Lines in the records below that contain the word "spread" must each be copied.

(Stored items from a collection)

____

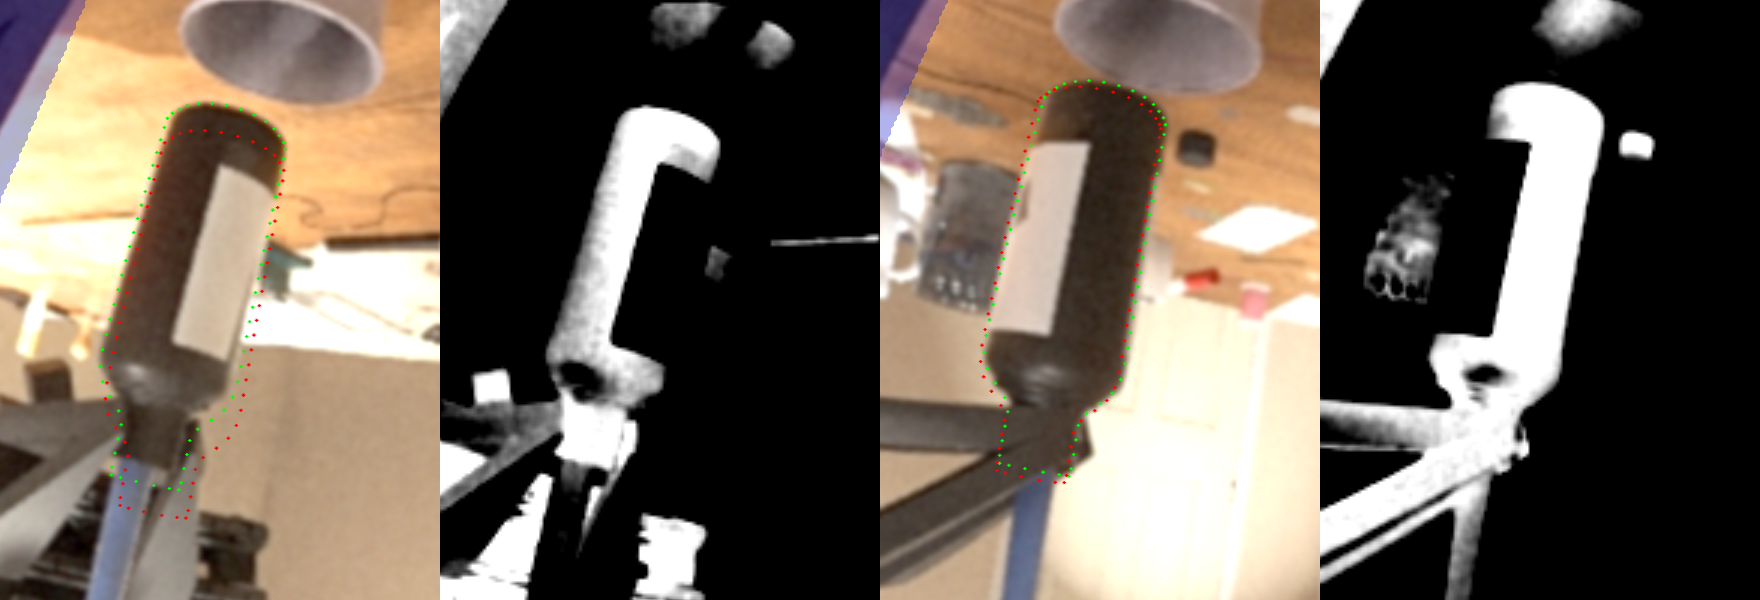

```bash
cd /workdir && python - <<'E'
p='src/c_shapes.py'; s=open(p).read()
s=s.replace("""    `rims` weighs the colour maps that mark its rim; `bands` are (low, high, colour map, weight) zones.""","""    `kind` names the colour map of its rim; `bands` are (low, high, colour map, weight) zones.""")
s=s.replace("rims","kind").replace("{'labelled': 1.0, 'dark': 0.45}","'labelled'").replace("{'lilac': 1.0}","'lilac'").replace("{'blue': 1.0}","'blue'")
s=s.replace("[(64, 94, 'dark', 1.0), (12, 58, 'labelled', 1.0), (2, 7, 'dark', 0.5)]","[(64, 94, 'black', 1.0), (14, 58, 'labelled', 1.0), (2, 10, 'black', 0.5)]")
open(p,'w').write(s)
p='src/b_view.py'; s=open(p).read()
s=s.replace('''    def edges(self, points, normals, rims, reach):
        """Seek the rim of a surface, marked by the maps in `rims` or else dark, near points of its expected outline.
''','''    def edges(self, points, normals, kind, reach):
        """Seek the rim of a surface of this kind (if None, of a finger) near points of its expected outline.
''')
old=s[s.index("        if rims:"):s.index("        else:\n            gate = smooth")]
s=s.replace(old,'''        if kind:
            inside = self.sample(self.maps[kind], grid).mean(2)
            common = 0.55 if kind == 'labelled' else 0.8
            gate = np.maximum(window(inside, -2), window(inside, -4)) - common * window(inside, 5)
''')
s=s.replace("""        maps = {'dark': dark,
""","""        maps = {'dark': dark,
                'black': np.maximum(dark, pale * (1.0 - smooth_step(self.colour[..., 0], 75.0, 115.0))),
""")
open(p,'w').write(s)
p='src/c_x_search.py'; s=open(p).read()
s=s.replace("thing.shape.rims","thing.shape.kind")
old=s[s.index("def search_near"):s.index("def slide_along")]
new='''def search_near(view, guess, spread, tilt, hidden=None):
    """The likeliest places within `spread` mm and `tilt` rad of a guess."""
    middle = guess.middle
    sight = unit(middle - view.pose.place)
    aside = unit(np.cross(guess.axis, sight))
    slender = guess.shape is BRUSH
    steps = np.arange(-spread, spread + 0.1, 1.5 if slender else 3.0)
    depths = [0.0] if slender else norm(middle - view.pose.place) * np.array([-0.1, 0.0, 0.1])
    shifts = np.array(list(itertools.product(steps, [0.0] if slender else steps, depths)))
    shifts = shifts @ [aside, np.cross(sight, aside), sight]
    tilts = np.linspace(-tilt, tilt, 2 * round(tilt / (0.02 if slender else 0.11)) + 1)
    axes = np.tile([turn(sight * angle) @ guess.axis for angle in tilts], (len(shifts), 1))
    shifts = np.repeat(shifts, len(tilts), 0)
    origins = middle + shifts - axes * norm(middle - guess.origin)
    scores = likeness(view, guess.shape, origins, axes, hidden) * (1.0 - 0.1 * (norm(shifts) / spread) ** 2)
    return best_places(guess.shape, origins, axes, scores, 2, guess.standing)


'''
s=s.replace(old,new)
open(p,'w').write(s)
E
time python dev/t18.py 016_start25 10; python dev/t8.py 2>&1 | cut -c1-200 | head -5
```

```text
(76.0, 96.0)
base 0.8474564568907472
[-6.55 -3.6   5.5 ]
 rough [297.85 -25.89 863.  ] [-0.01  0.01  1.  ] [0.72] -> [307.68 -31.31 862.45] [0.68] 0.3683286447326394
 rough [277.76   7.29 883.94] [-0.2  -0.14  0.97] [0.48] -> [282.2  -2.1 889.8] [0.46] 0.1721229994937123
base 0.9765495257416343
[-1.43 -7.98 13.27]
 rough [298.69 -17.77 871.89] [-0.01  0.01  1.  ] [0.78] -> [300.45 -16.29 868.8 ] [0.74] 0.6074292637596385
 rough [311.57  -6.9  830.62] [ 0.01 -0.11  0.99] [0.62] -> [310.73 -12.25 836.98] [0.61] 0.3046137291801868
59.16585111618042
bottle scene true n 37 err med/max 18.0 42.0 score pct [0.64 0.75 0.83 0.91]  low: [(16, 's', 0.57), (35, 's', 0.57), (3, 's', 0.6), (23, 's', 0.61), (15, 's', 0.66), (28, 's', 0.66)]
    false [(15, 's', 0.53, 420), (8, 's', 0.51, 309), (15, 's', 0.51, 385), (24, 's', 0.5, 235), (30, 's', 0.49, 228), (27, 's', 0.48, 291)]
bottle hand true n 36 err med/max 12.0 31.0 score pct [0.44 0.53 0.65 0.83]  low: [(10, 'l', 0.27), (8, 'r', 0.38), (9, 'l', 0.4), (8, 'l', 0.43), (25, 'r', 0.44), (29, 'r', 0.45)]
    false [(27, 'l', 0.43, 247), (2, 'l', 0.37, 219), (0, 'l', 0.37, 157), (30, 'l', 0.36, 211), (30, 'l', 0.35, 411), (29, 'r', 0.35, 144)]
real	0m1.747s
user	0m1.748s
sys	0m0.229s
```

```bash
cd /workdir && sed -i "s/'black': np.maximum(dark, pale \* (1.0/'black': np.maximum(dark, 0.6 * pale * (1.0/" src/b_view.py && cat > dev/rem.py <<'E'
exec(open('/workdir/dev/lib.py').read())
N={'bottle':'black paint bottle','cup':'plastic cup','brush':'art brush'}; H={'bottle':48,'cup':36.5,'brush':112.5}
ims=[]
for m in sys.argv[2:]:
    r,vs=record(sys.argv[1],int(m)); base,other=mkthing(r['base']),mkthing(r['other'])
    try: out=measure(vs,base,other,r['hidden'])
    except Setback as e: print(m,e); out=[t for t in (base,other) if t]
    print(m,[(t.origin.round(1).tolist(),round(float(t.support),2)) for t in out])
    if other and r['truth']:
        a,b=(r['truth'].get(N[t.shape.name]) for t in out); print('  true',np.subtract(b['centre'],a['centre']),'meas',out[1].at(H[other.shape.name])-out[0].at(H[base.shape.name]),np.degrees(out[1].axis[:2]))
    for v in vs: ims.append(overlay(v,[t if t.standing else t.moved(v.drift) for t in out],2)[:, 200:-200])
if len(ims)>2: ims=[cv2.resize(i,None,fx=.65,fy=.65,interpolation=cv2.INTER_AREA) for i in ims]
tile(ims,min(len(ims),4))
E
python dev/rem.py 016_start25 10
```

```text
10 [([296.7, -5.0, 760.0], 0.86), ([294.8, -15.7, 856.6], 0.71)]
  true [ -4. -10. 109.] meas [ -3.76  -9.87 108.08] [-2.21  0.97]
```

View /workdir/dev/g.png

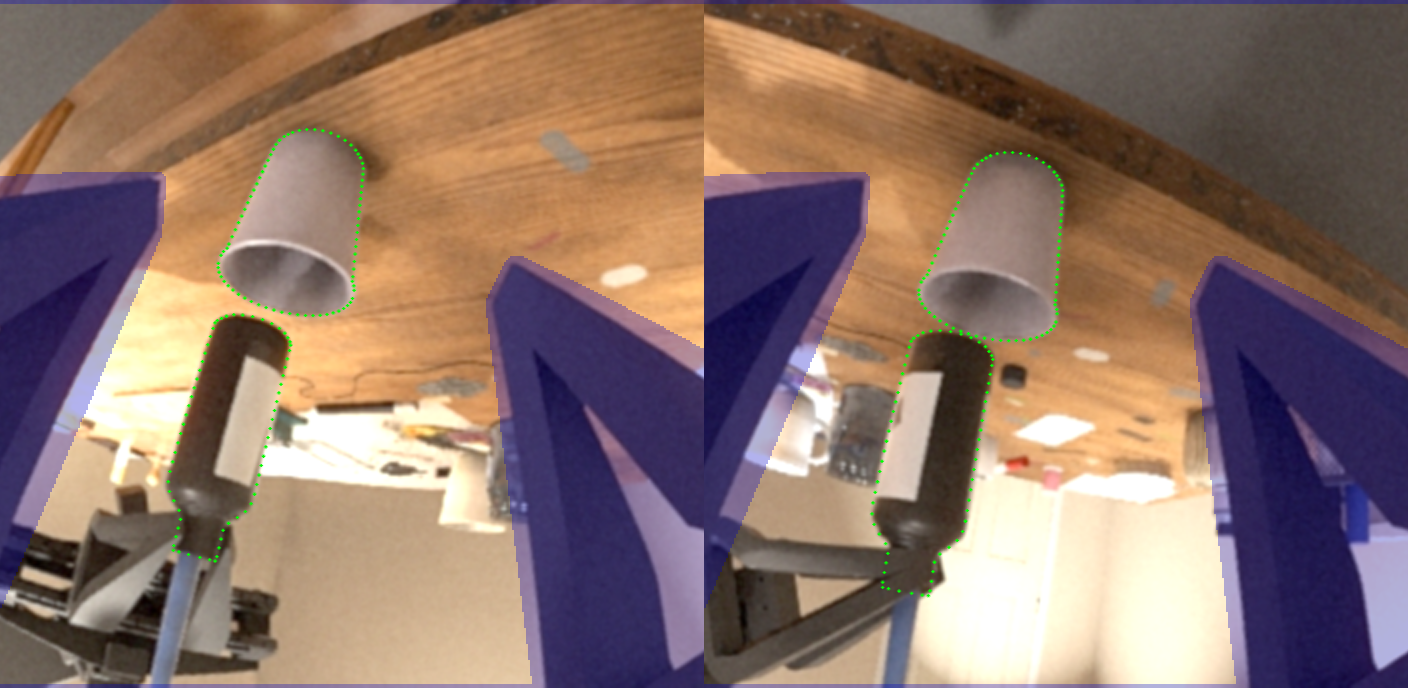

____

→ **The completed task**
new='''def search_near(view, guess, spread, tilt, hidden=None):
    """The likeliest places within `spread` mm and `tilt` rad of a guess."""
    steps = np.arange(-spread, spread + 0.1, 1.5 if slender else 3.0)
    scores = likeness(view, guess.shape, origins, axes, hidden) * (1.0 - 0.1 * (norm(shifts) / spread) ** 2)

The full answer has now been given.